What is the harmonic series?

The harmonic series is the set of frequencies that are whole-number multiples of a fundamental. If the fundamental is 100 Hz the harmonics are 200, 300, 400 Hz and so on. Almost every pitched acoustic sound is a blend of these overtones, and their relative loudness defines its timbre.

How do I calculate the nth harmonic?

The nth harmonic frequency is simply the fundamental times n. The 5th harmonic of 220 Hz is 220 times 5, which is 1100 Hz. The fundamental itself is the 1st harmonic.

Why do some harmonics not line up with piano notes?

Equal temperament divides the octave into 12 equal steps, but the harmonic series follows pure whole-number ratios. The 7th and 11th harmonics in particular fall well between piano keys, the 7th about 31 cents flat and the 11th about 49 cents sharp of the nearest equal-tempered note.

A cent is one hundredth of an equal-tempered semitone, so 1200 cents make an octave. Cents measure how far a frequency sits from a reference pitch. Differences under about 5 cents are hard to hear; differences over 20 cents are clearly out of tune.

How does the harmonic series relate to musical intervals?

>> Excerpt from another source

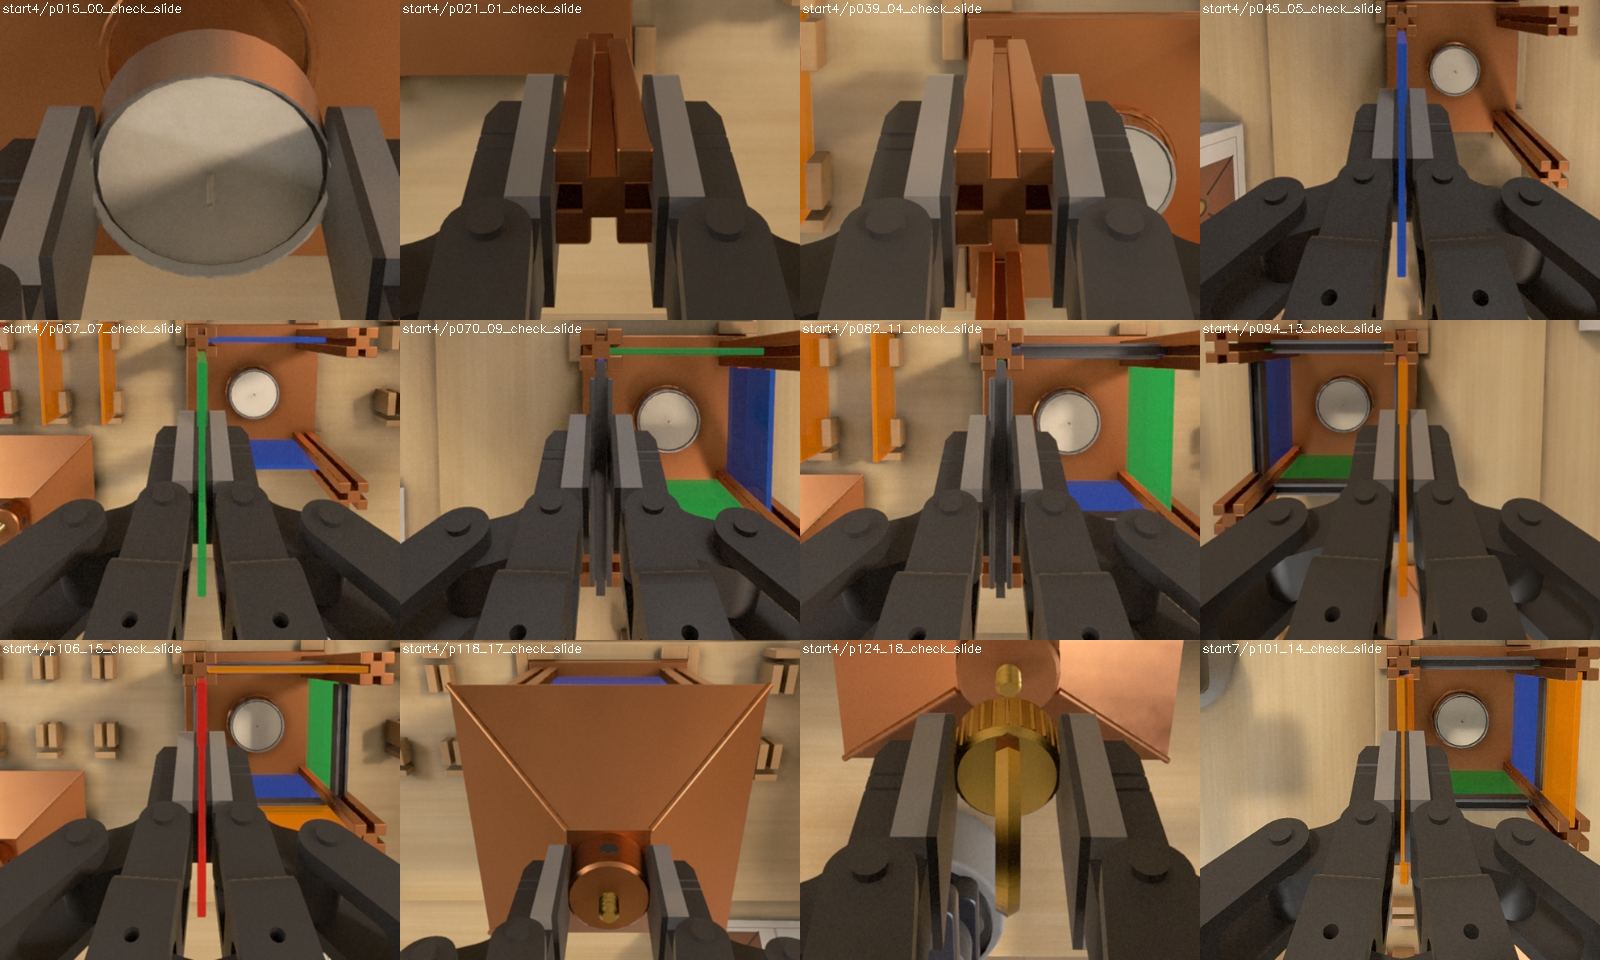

The early harmonics spell out familiar intervals: harmonic 2 is an octave above the fundamental, harmonic 3 a perfect twelfth (octave plus fifth), harmonic 5 a major third two octaves up, and so on. Just intonation builds scales directly from these pure ratios.

Harmonic Series Calculator

Every pitched sound you hear is a stack of overtones sitting above a fundamental at whole-number multiples of its frequency. This calculator lists the first 16 harmonics of any note, gives their exact frequencies, and shows how far each one strays from the equal-tempered piano.

How it works

The harmonic series is defined by a single rule:

harmonic n = fundamental x n

So a 110 Hz fundamental (A2) produces 110, 220, 330, 440, 550 Hz and so on. The first harmonic is the fundamental itself.

Nearest note and cents deviation

To find the closest equal-tempered note the tool converts each harmonic frequency to a position on the chromatic scale relative to A4 = 440 Hz:

semitones from A4 = 12 x log2(freq / 440)

It rounds to the nearest semitone for the note name, then measures the leftover as cents:

cents = 100 x (exact semitones - rounded semitones)

A positive value means the harmonic is sharp of the piano note; negative means flat.

What the deviations tell you

Harmonics 1, 2, 4, 8, and 16 are pure octaves and land exactly on the note (0 cents). The 3rd and 6th (fifths) sit about +2 cents. The 5th (major third) is about -14 cents — noticeably flatter than the tempered third, which is why pure thirds sound sweeter. The 7th is about -31 cents and the 11th about +49 cents, both far enough from any key to sound exotic.

Worked example

For a fundamental of 220 Hz (A3), the 3rd harmonic is 660 Hz, nearest note E5, about +2 cents — a pure perfect fifth two octaves up. The 5th harmonic is 1100 Hz, nearest note C#6, about -14 cents — the natural major third. Stacking these pure ratios is the basis of just intonation.

All maths runs locally in your browser.